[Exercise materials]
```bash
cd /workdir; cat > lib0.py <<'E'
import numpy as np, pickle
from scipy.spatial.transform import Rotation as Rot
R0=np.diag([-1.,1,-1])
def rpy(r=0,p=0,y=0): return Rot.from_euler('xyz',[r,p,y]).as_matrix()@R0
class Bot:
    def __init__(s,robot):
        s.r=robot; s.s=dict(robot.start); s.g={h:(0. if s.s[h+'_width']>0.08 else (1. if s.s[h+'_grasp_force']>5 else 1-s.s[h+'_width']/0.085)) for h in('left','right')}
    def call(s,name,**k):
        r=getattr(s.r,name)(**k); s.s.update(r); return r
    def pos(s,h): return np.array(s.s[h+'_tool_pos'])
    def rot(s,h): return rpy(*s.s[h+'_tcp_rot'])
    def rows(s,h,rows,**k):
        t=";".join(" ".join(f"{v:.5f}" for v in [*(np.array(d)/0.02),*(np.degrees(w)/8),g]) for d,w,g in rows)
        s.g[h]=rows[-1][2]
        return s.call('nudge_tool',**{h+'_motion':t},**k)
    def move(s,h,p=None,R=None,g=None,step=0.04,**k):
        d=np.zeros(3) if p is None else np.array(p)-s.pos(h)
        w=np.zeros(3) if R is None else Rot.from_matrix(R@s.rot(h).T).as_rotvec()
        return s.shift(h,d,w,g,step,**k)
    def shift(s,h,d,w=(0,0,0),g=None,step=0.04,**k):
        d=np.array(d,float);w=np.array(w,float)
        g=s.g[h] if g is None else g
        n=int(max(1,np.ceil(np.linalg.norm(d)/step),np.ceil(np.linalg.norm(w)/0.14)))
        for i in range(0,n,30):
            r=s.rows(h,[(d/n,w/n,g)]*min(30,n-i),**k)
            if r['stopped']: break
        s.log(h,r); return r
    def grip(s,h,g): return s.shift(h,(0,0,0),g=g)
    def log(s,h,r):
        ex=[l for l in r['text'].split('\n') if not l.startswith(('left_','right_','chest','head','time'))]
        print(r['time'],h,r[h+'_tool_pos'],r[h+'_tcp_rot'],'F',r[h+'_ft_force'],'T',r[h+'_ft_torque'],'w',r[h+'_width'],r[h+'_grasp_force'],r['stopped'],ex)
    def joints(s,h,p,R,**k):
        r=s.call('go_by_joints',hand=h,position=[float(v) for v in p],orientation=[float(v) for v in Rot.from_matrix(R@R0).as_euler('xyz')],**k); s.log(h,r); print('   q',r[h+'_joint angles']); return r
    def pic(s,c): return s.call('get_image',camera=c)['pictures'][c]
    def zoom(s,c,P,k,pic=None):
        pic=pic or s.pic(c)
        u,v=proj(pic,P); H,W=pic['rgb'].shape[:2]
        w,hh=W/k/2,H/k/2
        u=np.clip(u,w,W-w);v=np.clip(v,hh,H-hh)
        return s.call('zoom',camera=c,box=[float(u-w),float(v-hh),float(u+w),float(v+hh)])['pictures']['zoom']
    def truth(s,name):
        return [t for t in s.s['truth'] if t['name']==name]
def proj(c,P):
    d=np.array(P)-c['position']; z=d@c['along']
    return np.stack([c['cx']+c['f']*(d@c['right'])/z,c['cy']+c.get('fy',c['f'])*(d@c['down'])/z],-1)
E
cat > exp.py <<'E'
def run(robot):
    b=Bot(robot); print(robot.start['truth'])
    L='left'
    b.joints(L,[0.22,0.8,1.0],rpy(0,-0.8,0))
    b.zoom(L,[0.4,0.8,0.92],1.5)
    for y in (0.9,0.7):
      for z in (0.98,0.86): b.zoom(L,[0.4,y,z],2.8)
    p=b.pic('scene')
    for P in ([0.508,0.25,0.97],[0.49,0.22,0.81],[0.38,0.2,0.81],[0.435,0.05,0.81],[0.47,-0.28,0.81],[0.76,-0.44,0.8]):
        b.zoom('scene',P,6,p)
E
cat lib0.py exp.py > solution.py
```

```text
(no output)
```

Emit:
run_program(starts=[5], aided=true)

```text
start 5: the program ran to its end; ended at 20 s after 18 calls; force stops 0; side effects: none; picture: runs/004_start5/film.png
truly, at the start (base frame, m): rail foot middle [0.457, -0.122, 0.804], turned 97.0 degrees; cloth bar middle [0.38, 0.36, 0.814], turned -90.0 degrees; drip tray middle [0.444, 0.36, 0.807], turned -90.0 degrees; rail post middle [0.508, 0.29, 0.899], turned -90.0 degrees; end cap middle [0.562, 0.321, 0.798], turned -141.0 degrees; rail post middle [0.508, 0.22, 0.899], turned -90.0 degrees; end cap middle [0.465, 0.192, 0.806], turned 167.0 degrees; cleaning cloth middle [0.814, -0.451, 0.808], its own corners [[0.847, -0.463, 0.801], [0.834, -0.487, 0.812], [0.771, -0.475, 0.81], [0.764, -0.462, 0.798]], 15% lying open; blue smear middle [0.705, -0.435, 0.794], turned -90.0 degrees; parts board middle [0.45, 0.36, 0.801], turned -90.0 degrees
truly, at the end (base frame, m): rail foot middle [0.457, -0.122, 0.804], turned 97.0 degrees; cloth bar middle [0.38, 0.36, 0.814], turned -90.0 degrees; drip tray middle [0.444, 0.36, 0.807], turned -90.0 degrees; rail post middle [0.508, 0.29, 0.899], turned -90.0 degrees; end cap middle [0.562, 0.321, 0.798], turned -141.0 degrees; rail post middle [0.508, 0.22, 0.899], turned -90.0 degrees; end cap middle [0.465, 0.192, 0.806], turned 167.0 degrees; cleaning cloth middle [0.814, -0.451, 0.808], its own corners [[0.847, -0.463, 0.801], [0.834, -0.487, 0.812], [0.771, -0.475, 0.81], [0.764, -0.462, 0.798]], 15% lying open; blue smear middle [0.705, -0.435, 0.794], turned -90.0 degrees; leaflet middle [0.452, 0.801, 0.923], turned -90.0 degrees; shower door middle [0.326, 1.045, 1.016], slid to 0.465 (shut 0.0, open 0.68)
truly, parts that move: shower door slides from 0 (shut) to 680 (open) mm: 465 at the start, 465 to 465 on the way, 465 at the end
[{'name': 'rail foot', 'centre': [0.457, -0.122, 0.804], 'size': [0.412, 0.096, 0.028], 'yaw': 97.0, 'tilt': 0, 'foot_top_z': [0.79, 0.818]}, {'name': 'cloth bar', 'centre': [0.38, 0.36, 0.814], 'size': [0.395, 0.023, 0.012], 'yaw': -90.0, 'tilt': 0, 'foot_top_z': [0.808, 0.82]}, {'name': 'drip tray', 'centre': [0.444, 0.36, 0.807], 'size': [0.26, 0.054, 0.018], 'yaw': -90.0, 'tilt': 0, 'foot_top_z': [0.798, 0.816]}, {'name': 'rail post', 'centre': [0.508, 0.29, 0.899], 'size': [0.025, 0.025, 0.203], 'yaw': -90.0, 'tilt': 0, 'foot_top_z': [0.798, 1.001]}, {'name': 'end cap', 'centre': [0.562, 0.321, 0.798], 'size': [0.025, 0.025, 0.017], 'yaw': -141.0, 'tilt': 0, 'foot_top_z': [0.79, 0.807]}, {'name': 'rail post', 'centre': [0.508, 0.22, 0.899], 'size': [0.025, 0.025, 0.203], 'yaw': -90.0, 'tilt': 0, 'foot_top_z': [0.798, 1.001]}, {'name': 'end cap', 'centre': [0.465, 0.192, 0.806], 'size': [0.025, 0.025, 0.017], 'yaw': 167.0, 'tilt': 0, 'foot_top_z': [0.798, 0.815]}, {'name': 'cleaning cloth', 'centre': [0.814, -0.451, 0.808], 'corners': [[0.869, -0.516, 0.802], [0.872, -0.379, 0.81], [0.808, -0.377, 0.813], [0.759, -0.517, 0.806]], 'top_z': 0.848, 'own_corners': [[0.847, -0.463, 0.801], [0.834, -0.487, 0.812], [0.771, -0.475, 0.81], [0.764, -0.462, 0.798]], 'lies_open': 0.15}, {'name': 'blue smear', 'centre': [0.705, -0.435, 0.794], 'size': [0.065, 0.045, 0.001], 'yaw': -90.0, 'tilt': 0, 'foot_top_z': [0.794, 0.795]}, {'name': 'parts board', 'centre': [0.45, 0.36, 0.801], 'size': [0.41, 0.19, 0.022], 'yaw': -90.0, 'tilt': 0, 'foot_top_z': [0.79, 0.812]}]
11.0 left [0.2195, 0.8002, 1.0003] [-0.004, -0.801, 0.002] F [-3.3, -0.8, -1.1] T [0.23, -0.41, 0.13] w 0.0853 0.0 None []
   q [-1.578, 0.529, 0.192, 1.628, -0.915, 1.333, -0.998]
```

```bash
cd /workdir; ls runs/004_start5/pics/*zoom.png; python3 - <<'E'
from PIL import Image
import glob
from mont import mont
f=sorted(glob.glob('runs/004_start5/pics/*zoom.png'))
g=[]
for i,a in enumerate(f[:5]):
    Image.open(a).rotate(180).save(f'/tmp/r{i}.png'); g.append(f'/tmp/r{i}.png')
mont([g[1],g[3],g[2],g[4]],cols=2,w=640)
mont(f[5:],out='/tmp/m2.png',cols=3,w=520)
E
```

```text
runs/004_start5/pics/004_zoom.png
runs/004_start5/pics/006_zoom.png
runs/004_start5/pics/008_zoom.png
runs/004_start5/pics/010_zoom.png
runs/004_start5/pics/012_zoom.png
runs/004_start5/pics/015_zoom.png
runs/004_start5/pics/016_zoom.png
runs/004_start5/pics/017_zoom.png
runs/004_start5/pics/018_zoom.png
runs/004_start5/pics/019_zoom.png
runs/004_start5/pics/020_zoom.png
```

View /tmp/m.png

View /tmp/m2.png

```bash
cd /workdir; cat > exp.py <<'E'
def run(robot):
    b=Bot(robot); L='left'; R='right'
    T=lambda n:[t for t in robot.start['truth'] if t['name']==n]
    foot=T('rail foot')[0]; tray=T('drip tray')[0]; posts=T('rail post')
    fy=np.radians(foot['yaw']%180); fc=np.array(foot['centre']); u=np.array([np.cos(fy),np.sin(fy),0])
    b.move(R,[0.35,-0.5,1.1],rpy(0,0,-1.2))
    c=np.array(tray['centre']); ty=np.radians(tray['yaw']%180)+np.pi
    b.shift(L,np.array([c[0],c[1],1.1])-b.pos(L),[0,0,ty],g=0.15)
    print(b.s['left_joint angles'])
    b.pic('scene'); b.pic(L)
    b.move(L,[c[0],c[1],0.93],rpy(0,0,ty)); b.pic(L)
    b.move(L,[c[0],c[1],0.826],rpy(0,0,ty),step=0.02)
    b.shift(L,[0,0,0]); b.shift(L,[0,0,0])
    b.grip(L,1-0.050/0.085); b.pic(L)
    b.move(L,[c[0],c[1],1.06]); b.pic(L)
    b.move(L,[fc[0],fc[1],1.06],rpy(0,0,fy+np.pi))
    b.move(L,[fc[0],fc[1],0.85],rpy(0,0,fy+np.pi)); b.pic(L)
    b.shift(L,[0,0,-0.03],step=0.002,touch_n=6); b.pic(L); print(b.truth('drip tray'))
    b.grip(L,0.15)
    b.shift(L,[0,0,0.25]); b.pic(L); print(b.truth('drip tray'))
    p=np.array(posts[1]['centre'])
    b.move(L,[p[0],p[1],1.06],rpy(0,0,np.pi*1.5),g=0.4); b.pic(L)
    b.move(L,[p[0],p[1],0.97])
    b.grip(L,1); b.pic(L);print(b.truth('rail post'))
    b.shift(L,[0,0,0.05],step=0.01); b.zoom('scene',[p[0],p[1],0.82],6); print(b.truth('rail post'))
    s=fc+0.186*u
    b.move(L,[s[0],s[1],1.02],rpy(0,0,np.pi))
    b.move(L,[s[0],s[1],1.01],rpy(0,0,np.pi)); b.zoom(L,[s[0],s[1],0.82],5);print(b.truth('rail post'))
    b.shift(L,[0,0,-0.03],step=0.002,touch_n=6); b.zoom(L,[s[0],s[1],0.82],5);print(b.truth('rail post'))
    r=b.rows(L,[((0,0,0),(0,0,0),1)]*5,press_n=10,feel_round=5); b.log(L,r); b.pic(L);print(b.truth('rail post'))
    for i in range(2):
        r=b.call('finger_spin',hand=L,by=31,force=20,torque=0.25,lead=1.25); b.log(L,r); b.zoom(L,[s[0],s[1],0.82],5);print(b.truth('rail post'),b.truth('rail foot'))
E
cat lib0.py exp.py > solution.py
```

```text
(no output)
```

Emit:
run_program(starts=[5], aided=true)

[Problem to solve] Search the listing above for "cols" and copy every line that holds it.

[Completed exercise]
mont([g[1],g[3],g[2],g[4]],cols=2,w=640)
mont(f[5:],out='/tmp/m2.png',cols=3,w=520)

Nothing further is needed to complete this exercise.